Arthur Heming
Canadian Voyageurs, c. 1900-10
92.3 x 37.12 cm
Royal Ontario Museum

Patterned on Ojibway and Algonquin styles, the eight-metre North Canoe was built of birch, birchbark, white cedar, and spruce. In fur trade use it would carry about two tons of freight, two passengers, and six paddlers.

Moving in "brigades" of three or four, these vessels averaged thirty miles (forty-eight kilometres) each day, including overland portages. A run to the Pacific or Arctic from Fort William (Thunder Bay) could take three months - with an equally long haul back to the Great Lakes the next season.

In addition to portraying both Montreal and North Canoes, the artist shows heavier handpowered and sail-rigged watercraft in regular Hudson's Bay Company use. She also reveals how fur trade vessels and their cargoes were portaged around rapids or falls.

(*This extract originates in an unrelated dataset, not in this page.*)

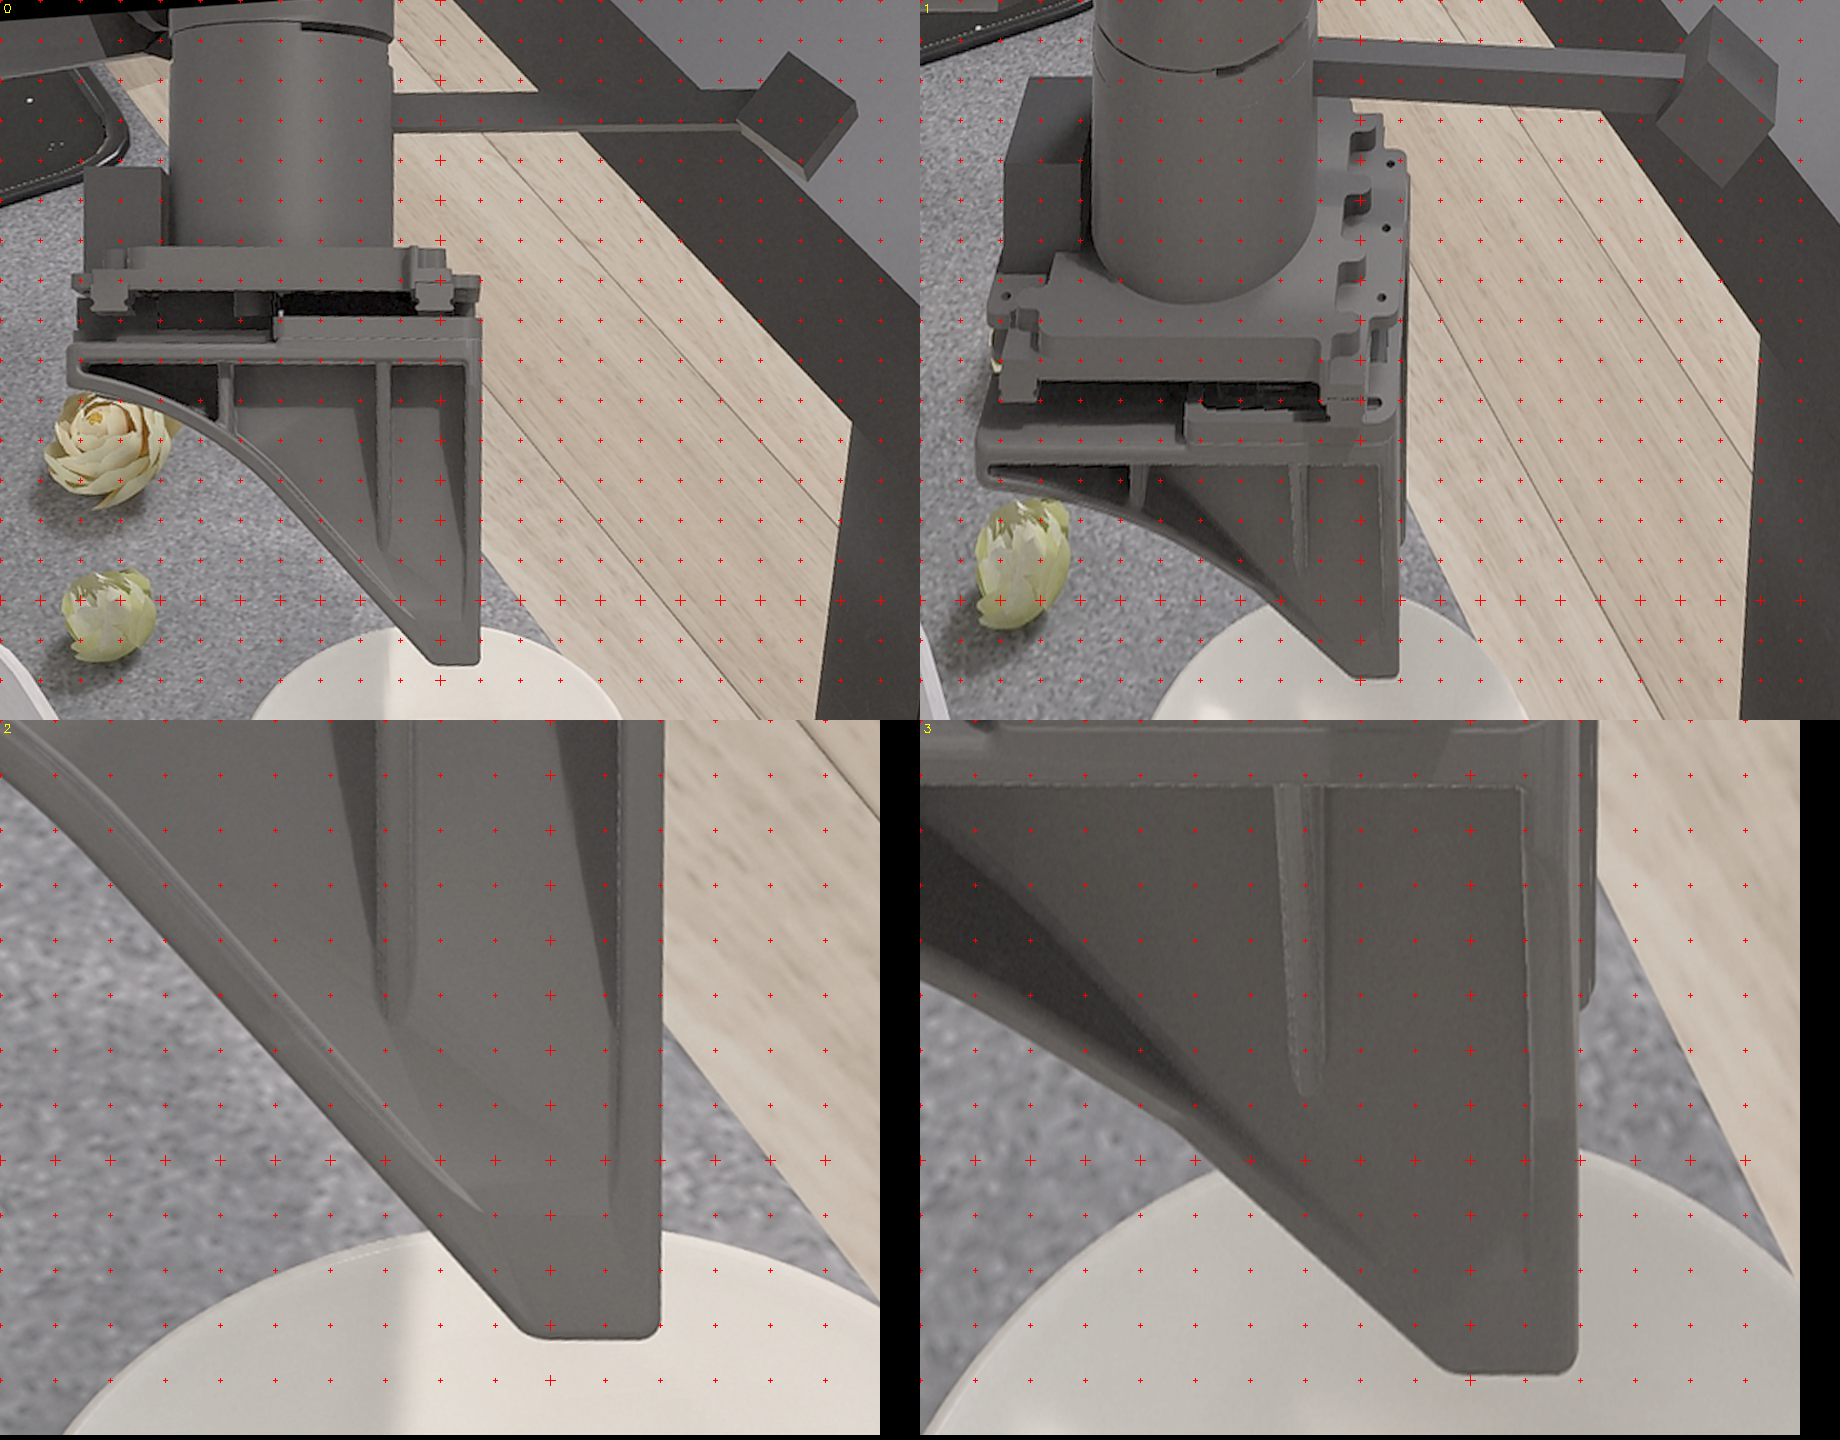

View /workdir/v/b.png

Frances Anne Hopkins (1838-1919)
The Red River Expedition at Kakabeka Falls, 1877
Oil on canvas, 91.4 x 152.4 cm
National Archives of Canada (C-2775)


Paul Kane (1810-1871)
White Mud Portage, Winnipeg River, c. 1851-56
Oil on canvas, 46 x 74 cm
National Gallery of Canada (138)

This scene of portaging around river rapids plainly shows the ease of handling birchbark canoes on both water and land.